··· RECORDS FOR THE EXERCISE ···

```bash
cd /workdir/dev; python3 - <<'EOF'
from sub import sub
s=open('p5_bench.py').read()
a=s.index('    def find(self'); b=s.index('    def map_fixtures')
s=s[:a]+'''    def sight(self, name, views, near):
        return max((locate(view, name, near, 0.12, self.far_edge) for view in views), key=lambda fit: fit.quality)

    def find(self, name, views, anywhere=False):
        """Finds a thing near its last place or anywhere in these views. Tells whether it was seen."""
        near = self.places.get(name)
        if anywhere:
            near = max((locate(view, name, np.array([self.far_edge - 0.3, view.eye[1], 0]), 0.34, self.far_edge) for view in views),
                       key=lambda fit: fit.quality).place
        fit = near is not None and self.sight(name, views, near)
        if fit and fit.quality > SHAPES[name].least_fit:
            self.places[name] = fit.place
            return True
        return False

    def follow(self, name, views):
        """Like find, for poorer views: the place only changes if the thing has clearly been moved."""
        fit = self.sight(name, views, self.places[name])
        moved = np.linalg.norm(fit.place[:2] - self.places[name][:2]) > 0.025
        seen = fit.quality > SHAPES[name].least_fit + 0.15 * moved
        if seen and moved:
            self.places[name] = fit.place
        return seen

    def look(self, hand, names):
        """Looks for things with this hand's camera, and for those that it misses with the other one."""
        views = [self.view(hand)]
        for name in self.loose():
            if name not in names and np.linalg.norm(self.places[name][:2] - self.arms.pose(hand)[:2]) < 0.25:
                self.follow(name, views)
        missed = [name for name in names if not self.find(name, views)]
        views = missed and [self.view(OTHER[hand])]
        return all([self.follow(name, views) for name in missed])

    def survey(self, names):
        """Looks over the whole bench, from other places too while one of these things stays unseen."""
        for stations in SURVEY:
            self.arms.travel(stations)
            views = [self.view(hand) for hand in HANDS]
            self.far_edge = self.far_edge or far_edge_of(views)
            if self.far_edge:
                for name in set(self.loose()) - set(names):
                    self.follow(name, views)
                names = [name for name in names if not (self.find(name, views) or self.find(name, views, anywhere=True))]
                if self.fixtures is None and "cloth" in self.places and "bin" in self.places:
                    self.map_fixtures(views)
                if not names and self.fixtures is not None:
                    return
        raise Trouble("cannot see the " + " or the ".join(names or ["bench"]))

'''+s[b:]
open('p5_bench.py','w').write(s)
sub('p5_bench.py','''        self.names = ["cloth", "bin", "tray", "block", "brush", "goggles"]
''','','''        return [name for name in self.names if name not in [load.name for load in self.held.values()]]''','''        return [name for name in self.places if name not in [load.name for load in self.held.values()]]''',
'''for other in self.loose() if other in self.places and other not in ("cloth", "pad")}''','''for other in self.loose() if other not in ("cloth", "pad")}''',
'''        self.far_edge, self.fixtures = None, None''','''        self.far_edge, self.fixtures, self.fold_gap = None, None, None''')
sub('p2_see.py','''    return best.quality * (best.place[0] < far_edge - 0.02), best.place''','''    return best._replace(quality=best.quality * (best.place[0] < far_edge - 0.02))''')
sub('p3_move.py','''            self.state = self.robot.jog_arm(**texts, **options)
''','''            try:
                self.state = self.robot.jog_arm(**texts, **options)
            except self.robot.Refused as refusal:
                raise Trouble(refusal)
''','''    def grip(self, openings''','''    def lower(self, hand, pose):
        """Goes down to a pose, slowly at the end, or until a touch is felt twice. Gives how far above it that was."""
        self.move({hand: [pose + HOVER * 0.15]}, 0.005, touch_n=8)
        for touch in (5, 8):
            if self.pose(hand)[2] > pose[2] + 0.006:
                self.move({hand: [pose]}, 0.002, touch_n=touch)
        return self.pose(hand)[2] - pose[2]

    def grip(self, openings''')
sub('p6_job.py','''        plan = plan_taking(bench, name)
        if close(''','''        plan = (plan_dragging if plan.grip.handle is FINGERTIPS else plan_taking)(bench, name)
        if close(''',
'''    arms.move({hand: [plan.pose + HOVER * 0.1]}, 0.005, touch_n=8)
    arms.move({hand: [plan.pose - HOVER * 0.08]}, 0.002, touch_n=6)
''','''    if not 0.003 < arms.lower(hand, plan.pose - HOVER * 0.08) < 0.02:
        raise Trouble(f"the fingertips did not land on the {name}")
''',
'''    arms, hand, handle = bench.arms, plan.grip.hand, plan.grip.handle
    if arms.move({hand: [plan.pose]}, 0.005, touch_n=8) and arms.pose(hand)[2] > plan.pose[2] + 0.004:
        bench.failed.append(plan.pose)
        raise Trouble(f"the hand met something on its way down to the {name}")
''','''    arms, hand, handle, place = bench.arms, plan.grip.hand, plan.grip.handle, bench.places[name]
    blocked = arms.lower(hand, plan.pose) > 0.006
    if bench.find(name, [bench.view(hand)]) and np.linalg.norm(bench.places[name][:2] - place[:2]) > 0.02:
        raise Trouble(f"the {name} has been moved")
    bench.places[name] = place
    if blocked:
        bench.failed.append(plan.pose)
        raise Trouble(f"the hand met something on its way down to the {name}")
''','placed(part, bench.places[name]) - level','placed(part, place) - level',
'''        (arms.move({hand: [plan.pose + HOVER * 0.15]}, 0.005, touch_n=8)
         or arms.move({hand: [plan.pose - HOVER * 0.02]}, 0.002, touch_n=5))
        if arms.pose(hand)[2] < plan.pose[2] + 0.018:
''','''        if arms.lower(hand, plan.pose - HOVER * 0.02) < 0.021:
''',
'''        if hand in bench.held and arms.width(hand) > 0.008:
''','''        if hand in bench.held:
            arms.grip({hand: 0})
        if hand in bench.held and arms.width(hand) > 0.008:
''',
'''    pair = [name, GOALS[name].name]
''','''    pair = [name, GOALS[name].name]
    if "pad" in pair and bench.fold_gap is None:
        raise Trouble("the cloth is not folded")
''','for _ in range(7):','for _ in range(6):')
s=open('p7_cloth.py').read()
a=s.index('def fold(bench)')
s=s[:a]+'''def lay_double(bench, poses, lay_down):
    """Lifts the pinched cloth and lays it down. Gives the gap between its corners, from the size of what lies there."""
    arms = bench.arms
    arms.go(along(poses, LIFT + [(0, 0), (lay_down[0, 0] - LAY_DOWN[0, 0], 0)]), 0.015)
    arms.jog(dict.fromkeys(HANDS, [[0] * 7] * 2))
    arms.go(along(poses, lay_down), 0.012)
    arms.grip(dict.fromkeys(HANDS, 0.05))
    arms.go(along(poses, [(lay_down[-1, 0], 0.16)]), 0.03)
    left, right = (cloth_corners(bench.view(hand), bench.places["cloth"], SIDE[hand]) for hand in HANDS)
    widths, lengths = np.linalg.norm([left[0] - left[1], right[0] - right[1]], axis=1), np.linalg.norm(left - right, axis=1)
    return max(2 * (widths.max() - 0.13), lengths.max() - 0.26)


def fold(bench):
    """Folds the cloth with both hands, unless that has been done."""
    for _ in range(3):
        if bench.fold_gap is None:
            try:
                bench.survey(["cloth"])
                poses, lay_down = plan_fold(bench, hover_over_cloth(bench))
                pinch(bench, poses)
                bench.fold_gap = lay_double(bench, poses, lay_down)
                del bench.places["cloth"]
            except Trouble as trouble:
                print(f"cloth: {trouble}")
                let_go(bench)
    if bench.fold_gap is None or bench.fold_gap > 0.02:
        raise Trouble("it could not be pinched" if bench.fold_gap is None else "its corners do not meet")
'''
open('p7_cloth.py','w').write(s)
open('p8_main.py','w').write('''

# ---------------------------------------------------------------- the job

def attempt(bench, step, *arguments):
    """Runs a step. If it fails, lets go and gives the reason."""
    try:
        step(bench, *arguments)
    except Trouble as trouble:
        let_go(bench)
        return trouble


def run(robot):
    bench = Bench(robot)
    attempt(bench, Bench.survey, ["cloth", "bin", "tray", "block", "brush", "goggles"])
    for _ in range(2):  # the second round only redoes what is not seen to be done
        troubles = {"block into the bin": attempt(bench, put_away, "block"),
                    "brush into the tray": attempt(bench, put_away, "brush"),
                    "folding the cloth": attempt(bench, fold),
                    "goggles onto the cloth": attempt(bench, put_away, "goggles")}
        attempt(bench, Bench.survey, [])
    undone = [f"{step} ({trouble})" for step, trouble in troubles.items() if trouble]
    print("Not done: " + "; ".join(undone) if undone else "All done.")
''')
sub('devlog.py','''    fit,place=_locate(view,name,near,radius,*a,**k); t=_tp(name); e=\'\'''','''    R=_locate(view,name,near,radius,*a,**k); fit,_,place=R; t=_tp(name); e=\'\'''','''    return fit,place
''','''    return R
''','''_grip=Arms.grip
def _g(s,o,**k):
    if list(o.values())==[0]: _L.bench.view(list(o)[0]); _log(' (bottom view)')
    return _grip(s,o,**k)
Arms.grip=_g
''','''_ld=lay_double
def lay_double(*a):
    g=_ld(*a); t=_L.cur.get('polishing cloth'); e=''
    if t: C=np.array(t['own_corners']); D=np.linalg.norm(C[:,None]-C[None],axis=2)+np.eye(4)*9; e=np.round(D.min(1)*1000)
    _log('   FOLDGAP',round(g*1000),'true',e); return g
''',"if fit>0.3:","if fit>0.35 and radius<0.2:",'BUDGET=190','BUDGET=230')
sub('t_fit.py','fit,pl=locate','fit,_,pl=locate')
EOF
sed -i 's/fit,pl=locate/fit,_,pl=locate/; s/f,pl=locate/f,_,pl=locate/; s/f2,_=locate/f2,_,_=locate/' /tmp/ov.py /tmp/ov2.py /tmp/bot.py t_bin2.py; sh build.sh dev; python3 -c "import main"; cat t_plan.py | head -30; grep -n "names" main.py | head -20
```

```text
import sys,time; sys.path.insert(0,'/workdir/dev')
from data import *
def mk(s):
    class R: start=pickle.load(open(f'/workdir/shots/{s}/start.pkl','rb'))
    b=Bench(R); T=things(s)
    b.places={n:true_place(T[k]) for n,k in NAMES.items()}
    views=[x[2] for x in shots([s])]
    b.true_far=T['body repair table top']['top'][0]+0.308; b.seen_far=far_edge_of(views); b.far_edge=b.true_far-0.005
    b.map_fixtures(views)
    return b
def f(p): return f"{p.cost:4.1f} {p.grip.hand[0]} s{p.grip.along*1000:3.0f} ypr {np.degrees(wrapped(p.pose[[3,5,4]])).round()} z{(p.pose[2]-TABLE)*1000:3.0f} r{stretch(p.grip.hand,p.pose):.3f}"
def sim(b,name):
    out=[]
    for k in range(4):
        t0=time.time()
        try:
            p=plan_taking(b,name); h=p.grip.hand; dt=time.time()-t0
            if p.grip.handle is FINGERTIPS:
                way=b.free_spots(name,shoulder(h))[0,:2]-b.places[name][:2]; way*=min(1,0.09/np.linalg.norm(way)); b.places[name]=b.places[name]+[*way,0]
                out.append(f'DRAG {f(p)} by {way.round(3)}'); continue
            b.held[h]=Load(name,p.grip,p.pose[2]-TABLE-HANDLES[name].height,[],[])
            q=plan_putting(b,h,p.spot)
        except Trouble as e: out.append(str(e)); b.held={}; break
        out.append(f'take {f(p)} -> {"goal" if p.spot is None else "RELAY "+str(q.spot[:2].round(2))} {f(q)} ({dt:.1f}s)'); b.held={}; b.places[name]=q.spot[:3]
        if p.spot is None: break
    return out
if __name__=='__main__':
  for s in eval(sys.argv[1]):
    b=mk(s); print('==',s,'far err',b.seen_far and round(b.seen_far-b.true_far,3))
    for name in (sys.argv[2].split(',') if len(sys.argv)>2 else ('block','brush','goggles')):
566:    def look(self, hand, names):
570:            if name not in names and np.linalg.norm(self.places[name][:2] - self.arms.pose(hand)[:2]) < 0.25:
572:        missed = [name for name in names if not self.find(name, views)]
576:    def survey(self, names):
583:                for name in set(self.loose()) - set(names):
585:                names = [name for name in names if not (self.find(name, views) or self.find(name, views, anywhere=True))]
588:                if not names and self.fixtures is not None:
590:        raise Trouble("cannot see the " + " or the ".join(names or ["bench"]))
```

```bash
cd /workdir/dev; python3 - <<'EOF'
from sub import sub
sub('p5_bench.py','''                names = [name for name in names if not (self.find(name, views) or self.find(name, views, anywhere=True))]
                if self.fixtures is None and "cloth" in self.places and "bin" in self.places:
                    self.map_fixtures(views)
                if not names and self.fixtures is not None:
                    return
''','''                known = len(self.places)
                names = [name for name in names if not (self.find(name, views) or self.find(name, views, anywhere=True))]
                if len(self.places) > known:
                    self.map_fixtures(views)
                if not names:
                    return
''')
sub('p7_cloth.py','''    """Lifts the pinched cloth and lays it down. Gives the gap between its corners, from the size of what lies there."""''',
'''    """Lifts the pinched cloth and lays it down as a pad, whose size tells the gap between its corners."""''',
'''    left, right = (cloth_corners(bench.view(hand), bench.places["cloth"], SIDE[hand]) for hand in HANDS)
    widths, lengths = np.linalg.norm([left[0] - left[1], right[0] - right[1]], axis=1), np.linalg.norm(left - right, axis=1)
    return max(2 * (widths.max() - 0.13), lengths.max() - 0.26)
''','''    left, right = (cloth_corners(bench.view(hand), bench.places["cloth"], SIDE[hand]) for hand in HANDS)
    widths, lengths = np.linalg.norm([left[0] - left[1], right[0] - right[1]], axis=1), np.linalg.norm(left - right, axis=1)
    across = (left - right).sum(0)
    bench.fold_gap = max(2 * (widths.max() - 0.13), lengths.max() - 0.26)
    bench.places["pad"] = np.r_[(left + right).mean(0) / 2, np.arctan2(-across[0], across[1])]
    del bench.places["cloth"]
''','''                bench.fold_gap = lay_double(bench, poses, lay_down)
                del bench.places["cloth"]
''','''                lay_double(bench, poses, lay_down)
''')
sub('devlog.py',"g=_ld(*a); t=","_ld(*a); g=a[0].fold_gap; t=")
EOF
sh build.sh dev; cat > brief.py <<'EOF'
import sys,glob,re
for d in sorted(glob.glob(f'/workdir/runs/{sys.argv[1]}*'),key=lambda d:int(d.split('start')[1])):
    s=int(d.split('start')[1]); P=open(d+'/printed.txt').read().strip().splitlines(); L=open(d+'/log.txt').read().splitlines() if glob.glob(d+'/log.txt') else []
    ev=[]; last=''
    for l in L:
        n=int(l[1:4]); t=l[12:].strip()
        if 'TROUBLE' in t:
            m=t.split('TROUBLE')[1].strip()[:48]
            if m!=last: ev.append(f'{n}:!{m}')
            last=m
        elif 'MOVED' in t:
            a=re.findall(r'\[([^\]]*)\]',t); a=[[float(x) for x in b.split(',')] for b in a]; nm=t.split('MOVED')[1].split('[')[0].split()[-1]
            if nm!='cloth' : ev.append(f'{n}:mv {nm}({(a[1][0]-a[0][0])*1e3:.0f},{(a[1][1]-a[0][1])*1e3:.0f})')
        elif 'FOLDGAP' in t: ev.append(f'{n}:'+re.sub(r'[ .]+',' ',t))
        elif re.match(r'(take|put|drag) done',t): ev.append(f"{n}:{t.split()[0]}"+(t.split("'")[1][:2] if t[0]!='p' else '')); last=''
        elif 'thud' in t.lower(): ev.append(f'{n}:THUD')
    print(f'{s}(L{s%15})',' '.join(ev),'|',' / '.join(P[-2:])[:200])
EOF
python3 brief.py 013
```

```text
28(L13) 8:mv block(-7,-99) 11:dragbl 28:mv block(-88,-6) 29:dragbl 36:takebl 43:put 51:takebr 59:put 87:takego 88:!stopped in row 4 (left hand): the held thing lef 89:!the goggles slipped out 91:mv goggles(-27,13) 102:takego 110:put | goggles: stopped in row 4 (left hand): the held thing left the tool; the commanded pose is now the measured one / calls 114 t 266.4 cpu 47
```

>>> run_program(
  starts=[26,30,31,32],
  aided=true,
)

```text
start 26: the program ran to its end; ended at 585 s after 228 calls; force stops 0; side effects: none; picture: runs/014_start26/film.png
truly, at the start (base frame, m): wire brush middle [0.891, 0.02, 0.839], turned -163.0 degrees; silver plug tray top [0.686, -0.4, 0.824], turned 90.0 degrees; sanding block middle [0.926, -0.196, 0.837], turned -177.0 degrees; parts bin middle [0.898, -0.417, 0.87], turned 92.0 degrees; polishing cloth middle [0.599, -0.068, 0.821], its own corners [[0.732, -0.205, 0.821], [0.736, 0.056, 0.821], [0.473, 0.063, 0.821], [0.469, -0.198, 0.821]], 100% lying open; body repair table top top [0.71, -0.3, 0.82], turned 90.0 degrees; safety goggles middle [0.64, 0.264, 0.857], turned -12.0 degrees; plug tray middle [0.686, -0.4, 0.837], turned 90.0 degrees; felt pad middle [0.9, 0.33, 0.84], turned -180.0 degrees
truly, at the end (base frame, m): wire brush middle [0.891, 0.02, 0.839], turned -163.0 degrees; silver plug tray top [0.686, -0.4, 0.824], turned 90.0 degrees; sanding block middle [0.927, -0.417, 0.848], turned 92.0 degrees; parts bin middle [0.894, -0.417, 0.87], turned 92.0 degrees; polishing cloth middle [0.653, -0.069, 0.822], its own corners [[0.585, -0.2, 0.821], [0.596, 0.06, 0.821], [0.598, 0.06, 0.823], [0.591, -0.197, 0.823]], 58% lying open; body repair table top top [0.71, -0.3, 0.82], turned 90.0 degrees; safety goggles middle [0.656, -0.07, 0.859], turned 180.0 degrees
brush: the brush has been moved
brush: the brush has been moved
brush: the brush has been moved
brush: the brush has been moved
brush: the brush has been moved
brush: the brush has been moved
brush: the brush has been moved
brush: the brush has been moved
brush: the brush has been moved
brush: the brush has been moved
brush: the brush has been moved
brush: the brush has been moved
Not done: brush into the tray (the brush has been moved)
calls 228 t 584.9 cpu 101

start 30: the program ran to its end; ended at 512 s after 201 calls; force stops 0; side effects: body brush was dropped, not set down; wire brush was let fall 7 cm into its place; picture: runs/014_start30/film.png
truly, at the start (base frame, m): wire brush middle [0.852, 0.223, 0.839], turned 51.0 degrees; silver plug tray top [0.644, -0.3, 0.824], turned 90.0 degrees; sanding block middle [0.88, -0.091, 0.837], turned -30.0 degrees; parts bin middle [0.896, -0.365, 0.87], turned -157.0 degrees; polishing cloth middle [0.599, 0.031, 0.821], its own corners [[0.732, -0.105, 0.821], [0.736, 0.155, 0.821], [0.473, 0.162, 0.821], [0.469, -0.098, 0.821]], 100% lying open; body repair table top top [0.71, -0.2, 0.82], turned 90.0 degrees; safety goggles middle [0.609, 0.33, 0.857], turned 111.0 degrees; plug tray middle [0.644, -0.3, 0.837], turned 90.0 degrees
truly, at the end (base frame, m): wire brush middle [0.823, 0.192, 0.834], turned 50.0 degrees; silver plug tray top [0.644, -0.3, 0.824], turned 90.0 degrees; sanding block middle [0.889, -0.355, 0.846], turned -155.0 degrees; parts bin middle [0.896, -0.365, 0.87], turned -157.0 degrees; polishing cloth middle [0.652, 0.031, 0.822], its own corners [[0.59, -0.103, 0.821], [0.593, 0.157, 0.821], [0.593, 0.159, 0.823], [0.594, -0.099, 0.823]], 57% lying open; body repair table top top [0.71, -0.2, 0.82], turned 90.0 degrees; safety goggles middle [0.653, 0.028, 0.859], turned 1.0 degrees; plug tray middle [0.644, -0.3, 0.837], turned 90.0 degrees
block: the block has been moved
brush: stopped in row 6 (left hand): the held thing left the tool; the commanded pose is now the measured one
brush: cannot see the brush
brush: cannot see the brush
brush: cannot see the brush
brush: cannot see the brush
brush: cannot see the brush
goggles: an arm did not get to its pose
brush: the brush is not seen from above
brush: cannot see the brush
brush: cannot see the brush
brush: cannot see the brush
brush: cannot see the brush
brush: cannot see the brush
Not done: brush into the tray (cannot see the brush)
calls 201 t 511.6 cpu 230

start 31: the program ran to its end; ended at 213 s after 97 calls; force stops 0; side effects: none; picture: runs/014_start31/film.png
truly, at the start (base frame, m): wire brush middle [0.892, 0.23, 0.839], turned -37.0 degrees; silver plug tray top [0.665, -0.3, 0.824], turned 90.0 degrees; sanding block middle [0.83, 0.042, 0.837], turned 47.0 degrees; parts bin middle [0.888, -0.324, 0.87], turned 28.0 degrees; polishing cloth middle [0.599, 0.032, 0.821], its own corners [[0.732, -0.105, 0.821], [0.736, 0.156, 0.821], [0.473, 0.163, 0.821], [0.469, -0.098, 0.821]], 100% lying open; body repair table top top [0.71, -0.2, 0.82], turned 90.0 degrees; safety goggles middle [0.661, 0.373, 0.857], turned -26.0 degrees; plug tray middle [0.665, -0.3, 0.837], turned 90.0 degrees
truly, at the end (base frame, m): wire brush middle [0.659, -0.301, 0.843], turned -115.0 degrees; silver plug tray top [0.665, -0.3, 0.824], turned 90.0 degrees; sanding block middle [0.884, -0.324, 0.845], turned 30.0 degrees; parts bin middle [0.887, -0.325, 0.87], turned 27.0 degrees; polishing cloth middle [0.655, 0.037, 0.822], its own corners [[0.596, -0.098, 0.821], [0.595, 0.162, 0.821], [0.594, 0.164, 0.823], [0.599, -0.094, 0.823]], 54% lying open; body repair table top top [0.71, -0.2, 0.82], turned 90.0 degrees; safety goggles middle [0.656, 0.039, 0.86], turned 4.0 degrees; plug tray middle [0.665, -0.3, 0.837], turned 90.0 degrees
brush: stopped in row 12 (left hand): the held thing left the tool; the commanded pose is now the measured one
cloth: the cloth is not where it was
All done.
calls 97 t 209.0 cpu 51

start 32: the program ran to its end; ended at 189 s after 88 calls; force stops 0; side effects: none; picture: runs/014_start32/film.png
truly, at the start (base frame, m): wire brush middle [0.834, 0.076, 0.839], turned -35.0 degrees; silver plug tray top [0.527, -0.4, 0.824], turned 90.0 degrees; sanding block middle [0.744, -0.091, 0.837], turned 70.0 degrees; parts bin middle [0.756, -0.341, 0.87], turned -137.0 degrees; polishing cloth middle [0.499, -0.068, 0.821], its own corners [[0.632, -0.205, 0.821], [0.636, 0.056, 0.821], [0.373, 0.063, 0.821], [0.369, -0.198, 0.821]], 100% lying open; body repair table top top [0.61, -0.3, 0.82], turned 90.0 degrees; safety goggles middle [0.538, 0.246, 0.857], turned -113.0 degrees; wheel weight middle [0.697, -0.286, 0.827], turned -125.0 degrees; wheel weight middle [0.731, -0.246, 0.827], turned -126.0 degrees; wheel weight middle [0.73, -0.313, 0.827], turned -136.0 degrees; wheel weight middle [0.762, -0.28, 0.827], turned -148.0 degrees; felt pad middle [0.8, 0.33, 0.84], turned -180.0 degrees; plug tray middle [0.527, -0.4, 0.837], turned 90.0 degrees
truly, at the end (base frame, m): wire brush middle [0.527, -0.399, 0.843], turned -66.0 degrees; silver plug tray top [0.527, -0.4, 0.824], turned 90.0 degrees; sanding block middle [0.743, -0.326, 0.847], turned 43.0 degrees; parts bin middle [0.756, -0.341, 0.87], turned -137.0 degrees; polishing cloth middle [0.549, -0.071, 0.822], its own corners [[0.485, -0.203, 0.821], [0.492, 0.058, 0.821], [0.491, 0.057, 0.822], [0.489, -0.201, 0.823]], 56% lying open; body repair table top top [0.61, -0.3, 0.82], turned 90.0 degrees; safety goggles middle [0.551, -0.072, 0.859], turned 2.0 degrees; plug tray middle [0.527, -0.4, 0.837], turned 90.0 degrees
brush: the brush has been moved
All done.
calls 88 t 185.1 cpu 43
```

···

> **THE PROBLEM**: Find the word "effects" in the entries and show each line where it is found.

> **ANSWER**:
start 26: the program ran to its end; ended at 585 s after 228 calls; force stops 0; side effects: none; picture: runs/014_start26/film.png
start 30: the program ran to its end; ended at 512 s after 201 calls; force stops 0; side effects: body brush was dropped, not set down; wire brush was let fall 7 cm into its place; picture: runs/014_start30/film.png
start 31: the program ran to its end; ended at 213 s after 97 calls; force stops 0; side effects: none; picture: runs/014_start31/film.png
start 32: the program ran to its end; ended at 189 s after 88 calls; force stops 0; side effects: none; picture: runs/014_start32/film.png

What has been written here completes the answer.